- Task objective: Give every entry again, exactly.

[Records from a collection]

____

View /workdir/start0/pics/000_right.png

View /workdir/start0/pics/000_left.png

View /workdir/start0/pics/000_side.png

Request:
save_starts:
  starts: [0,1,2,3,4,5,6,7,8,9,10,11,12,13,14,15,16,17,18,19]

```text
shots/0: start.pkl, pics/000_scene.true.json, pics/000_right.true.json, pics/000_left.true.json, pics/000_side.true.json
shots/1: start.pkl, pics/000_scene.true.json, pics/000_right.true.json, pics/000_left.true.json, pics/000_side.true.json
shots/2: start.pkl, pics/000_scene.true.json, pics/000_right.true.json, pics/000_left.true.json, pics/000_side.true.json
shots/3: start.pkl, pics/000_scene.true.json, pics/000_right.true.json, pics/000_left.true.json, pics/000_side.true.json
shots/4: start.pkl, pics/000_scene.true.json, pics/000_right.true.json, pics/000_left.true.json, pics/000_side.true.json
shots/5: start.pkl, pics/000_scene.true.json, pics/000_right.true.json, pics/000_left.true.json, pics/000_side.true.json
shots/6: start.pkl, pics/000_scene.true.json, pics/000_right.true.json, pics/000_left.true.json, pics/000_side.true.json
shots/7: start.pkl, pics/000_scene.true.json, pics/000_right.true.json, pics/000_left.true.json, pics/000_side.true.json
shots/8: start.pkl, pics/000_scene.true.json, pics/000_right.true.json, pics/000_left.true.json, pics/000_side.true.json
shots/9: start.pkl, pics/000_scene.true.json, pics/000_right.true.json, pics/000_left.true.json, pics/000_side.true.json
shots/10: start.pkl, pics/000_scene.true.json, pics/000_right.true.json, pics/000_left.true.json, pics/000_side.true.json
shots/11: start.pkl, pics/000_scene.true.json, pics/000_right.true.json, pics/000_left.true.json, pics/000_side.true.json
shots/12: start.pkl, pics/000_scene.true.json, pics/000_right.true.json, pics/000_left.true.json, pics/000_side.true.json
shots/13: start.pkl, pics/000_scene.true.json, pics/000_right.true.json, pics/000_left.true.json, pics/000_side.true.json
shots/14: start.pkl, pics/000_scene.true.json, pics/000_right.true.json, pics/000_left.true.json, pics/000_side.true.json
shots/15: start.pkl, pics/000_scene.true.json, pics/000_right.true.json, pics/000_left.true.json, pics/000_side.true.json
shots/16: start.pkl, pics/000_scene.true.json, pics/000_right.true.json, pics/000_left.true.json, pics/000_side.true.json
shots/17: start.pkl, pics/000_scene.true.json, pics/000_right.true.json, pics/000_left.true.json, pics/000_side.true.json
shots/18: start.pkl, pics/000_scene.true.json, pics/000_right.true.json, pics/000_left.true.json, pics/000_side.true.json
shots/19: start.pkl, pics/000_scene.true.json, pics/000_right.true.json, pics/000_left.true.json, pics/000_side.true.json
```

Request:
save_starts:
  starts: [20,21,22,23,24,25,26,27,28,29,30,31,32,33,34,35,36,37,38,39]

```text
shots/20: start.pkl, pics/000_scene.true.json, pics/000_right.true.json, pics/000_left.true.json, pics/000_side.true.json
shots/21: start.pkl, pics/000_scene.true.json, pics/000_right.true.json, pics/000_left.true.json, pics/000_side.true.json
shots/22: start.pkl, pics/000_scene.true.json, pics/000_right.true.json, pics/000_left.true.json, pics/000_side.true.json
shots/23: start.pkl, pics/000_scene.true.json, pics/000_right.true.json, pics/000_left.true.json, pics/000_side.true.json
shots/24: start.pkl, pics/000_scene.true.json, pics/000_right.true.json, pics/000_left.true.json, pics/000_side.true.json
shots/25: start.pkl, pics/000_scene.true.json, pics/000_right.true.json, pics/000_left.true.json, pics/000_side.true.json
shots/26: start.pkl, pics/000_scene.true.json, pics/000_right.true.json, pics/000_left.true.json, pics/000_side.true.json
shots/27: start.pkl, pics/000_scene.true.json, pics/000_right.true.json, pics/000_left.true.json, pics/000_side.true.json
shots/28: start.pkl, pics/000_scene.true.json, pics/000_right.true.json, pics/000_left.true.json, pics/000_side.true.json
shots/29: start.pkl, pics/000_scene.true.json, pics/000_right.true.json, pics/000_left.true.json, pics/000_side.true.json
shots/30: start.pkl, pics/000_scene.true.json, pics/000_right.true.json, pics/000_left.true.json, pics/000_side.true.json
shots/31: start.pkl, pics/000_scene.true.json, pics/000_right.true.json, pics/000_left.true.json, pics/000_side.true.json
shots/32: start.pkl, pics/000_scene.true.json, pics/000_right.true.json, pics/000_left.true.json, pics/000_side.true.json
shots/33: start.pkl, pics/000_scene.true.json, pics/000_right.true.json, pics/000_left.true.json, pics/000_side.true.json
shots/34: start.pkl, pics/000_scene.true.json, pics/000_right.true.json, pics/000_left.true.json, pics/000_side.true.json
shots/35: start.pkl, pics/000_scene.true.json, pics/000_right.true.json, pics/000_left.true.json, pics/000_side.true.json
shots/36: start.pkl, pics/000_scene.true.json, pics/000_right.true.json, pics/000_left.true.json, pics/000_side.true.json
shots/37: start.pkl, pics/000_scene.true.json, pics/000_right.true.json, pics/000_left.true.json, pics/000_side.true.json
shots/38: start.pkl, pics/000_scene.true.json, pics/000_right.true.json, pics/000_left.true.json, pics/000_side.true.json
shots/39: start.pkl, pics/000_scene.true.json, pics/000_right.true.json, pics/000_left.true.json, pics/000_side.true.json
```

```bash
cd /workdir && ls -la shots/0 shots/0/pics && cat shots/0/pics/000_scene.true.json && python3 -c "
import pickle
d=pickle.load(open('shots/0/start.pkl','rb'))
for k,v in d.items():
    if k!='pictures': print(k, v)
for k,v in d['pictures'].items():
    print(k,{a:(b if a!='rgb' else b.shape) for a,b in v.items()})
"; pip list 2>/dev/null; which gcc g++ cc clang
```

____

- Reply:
View /workdir/start0/pics/000_right.png

View /workdir/start0/pics/000_left.png

View /workdir/start0/pics/000_side.png

Request:
save_starts:
  starts: [0,1,2,3,4,5,6,7,8,9,10,11,12,13,14,15,16,17,18,19]

```text
shots/0: start.pkl, pics/000_scene.true.json, pics/000_right.true.json, pics/000_left.true.json, pics/000_side.true.json
shots/1: start.pkl, pics/000_scene.true.json, pics/000_right.true.json, pics/000_left.true.json, pics/000_side.true.json
shots/2: start.pkl, pics/000_scene.true.json, pics/000_right.true.json, pics/000_left.true.json, pics/000_side.true.json
shots/3: start.pkl, pics/000_scene.true.json, pics/000_right.true.json, pics/000_left.true.json, pics/000_side.true.json
shots/4: start.pkl, pics/000_scene.true.json, pics/000_right.true.json, pics/000_left.true.json, pics/000_side.true.json
shots/5: start.pkl, pics/000_scene.true.json, pics/000_right.true.json, pics/000_left.true.json, pics/000_side.true.json
shots/6: start.pkl, pics/000_scene.true.json, pics/000_right.true.json, pics/000_left.true.json, pics/000_side.true.json
shots/7: start.pkl, pics/000_scene.true.json, pics/000_right.true.json, pics/000_left.true.json, pics/000_side.true.json
shots/8: start.pkl, pics/000_scene.true.json, pics/000_right.true.json, pics/000_left.true.json, pics/000_side.true.json
shots/9: start.pkl, pics/000_scene.true.json, pics/000_right.true.json, pics/000_left.true.json, pics/000_side.true.json
shots/10: start.pkl, pics/000_scene.true.json, pics/000_right.true.json, pics/000_left.true.json, pics/000_side.true.json
shots/11: start.pkl, pics/000_scene.true.json, pics/000_right.true.json, pics/000_left.true.json, pics/000_side.true.json
shots/12: start.pkl, pics/000_scene.true.json, pics/000_right.true.json, pics/000_left.true.json, pics/000_side.true.json
shots/13: start.pkl, pics/000_scene.true.json, pics/000_right.true.json, pics/000_left.true.json, pics/000_side.true.json
shots/14: start.pkl, pics/000_scene.true.json, pics/000_right.true.json, pics/000_left.true.json, pics/000_side.true.json
shots/15: start.pkl, pics/000_scene.true.json, pics/000_right.true.json, pics/000_left.true.json, pics/000_side.true.json
shots/16: start.pkl, pics/000_scene.true.json, pics/000_right.true.json, pics/000_left.true.json, pics/000_side.true.json
shots/17: start.pkl, pics/000_scene.true.json, pics/000_right.true.json, pics/000_left.true.json, pics/000_side.true.json
shots/18: start.pkl, pics/000_scene.true.json, pics/000_right.true.json, pics/000_left.true.json, pics/000_side.true.json
shots/19: start.pkl, pics/000_scene.true.json, pics/000_right.true.json, pics/000_left.true.json, pics/000_side.true.json
```

Request:
save_starts:
  starts: [20,21,22,23,24,25,26,27,28,29,30,31,32,33,34,35,36,37,38,39]

```text
shots/20: start.pkl, pics/000_scene.true.json, pics/000_right.true.json, pics/000_left.true.json, pics/000_side.true.json
shots/21: start.pkl, pics/000_scene.true.json, pics/000_right.true.json, pics/000_left.true.json, pics/000_side.true.json
shots/22: start.pkl, pics/000_scene.true.json, pics/000_right.true.json, pics/000_left.true.json, pics/000_side.true.json
shots/23: start.pkl, pics/000_scene.true.json, pics/000_right.true.json, pics/000_left.true.json, pics/000_side.true.json
shots/24: start.pkl, pics/000_scene.true.json, pics/000_right.true.json, pics/000_left.true.json, pics/000_side.true.json
shots/25: start.pkl, pics/000_scene.true.json, pics/000_right.true.json, pics/000_left.true.json, pics/000_side.true.json
shots/26: start.pkl, pics/000_scene.true.json, pics/000_right.true.json, pics/000_left.true.json, pics/000_side.true.json
shots/27: start.pkl, pics/000_scene.true.json, pics/000_right.true.json, pics/000_left.true.json, pics/000_side.true.json
shots/28: start.pkl, pics/000_scene.true.json, pics/000_right.true.json, pics/000_left.true.json, pics/000_side.true.json
shots/29: start.pkl, pics/000_scene.true.json, pics/000_right.true.json, pics/000_left.true.json, pics/000_side.true.json
shots/30: start.pkl, pics/000_scene.true.json, pics/000_right.true.json, pics/000_left.true.json, pics/000_side.true.json
shots/31: start.pkl, pics/000_scene.true.json, pics/000_right.true.json, pics/000_left.true.json, pics/000_side.true.json
shots/32: start.pkl, pics/000_scene.true.json, pics/000_right.true.json, pics/000_left.true.json, pics/000_side.true.json
shots/33: start.pkl, pics/000_scene.true.json, pics/000_right.true.json, pics/000_left.true.json, pics/000_side.true.json
shots/34: start.pkl, pics/000_scene.true.json, pics/000_right.true.json, pics/000_left.true.json, pics/000_side.true.json
shots/35: start.pkl, pics/000_scene.true.json, pics/000_right.true.json, pics/000_left.true.json, pics/000_side.true.json
shots/36: start.pkl, pics/000_scene.true.json, pics/000_right.true.json, pics/000_left.true.json, pics/000_side.true.json
shots/37: start.pkl, pics/000_scene.true.json, pics/000_right.true.json, pics/000_left.true.json, pics/000_side.true.json
shots/38: start.pkl, pics/000_scene.true.json, pics/000_right.true.json, pics/000_left.true.json, pics/000_side.true.json
shots/39: start.pkl, pics/000_scene.true.json, pics/000_right.true.json, pics/000_left.true.json, pics/000_side.true.json
```

```bash
cd /workdir && ls -la shots/0 shots/0/pics && cat shots/0/pics/000_scene.true.json && python3 -c "
import pickle
d=pickle.load(open('shots/0/start.pkl','rb'))
for k,v in d.items():
    if k!='pictures': print(k, v)
for k,v in d['pictures'].items():
    print(k,{a:(b if a!='rgb' else b.shape) for a,b in v.items()})
"; pip list 2>/dev/null; which gcc g++ cc clang
```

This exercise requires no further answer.